AppLovin has grown revenue at a faster rate than Palantir, with revenue growth of 39% last quarter compared to the latter’s 30%. The company’s strong growth stems from its AI-powered adtech platform Axon-2, which has helped transform the way mobile gaming app companies attract new users and better monetize their games.

Since its launch in the second quarter of last year, AppLovin has seen considerable growth in its software platform business, with existing customers spending more money on its platform and gaining new customers.

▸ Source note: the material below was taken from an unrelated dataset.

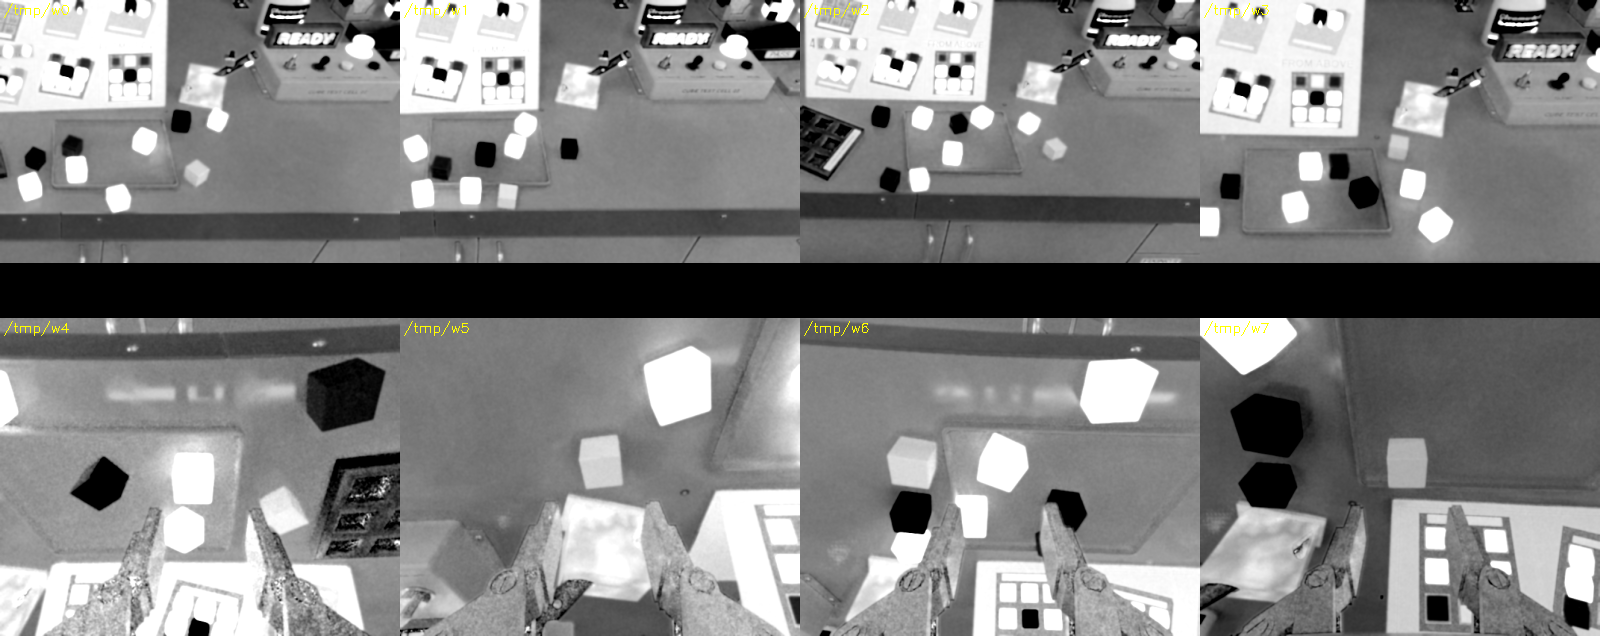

More importantly, from an investment perspective, even though AppLovin shares have outperformed Palantir this year, up about 750% as of this writing, they continue to trade at a much higher price. more reasonable. forward price/earnings (P/E) of 54 based on analyst estimates for 2025, and a price/earnings/growth ratio (PEG) of 1.2.

APP PE Ratio Chart (1-year term)
APP PE ratio (1 year term) data by Y Charts.

A PEG ratio below 1 is generally considered undervalued, but growth stocks such as AppLovin will often post multiples well above 1. Likewise, the stock trades at a more modest 22.5 times that sales expected for next year.

AppLovin seems to have clearly taken business away from its rival Unity softwarewhose similar segment Grow Solutions saw revenue fall 5% last quarter to $298 million. This compares to the 66% year-over-year revenue growth, to $835 million, that AppLovin saw for its software platform revenue.

Going forward, the company believes it can grow its mobile gaming customer revenue by 20% to 30% per year. However, the company has a huge opportunity as it looks to expand its platform into other verticals, starting with e-commerce. The company has started testing this solution with good results, and management expects it to contribute significantly to revenue next year.

If AppLovin’s Axon-2 adtech platform manages to move beyond mobile gaming and into the broader e-commerce category, its stock should see continued strong upside.

Artistic rendering of AI in a brain.

Image source: Getty Images.

SentinelOne

Although Palantir and AppLovin stock have had good years, the same cannot be said for Palantir and AppLovin stock. SentinelOne (S. 3.58%)whose shares are close to break-even for the year as of this writing. However, the company continues to have strong potential for the future.

SentinelOne is a cybersecurity company whose Singularity platform uses AI to predict, monitor and eliminate threats. It can be deployed in public, private, or hybrid cloud environments and is an endpoint protection solution that rivals Crowd strike.

One of the company’s biggest selling points is that its platform can automatically roll back any changes made before an attack occurs. This feature gained more attention after the major CrowdStrike outage, as CrowdStrike customers had to implement tedious manual fixes that crippled their businesses, such as Delta Airlineswho sued CrowdStrike for lost $500 million in revenue. For its part, CrowdStrike sued its client, claiming that it was Delta’s own negligence that caused its problems.

SentinelOne had already been growing revenue rapidly before the incident, with revenue growth of 36% in the first half of its fiscal year ended July 31. Given its size, any additional activity resulting from CrowdStrike’s outage will be a big bonus.

Meanwhile, earlier this year the company scored a major victory when it struck a deal with Lenovo to provide endpoint security for all new personal computers (PCs) it sells. Lenovo is the world’s largest PC vendor with a market share of around 25%, selling around 59 million PCs last year. Lenovo will also offer current customers the ability to upgrade their security to SentinelOne’s Singularity platform and create a new Managed Detection and Response (MDR) service using AI and EDR (point detection and response) capabilities. termination) based on SentinelOne’s Singularity platform.

The Lenovo deal and any additional activity that may result from the CrowdStrike outage are expected to fuel SentinelOne’s growth in 2025 and beyond. Meanwhile, the stock is cheap, trading at a P/S multiple of less than 8.5 with revenue growth of over 30%.

S PS ratio chart (1 year forward)
S PS ratio (1 year term) data by Y Charts.

The combination of strong growth and an attractive valuation makes SentinelOne an alternative AI investment worth considering.